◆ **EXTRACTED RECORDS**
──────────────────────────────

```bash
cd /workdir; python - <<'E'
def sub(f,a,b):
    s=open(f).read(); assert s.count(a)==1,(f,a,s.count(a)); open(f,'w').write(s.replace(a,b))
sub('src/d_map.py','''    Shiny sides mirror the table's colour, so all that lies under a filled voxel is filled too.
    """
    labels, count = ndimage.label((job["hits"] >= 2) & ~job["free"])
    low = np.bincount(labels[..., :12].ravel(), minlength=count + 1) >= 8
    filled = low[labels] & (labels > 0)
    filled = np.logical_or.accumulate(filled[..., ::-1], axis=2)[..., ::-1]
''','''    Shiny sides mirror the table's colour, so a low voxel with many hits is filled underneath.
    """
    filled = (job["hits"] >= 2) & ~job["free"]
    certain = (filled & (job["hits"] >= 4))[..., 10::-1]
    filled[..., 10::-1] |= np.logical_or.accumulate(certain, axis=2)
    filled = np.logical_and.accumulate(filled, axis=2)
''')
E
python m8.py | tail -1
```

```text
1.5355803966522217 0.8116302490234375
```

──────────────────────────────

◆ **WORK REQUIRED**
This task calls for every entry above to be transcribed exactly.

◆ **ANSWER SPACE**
```bash
cd /workdir; python - <<'E'
def sub(f,a,b):
    s=open(f).read(); assert s.count(a)==1,(f,a,s.count(a)); open(f,'w').write(s.replace(a,b))
sub('src/d_map.py','''    Shiny sides mirror the table's colour, so all that lies under a filled voxel is filled too.
    """
    labels, count = ndimage.label((job["hits"] >= 2) & ~job["free"])
    low = np.bincount(labels[..., :12].ravel(), minlength=count + 1) >= 8
    filled = low[labels] & (labels > 0)
    filled = np.logical_or.accumulate(filled[..., ::-1], axis=2)[..., ::-1]
''','''    Shiny sides mirror the table's colour, so a low voxel with many hits is filled underneath.
    """
    filled = (job["hits"] >= 2) & ~job["free"]
    certain = (filled & (job["hits"] >= 4))[..., 10::-1]
    filled[..., 10::-1] |= np.logical_or.accumulate(certain, axis=2)
    filled = np.logical_and.accumulate(filled, axis=2)
''')
E
python m8.py | tail -1
```

```text
1.5355803966522217 0.8116302490234375
```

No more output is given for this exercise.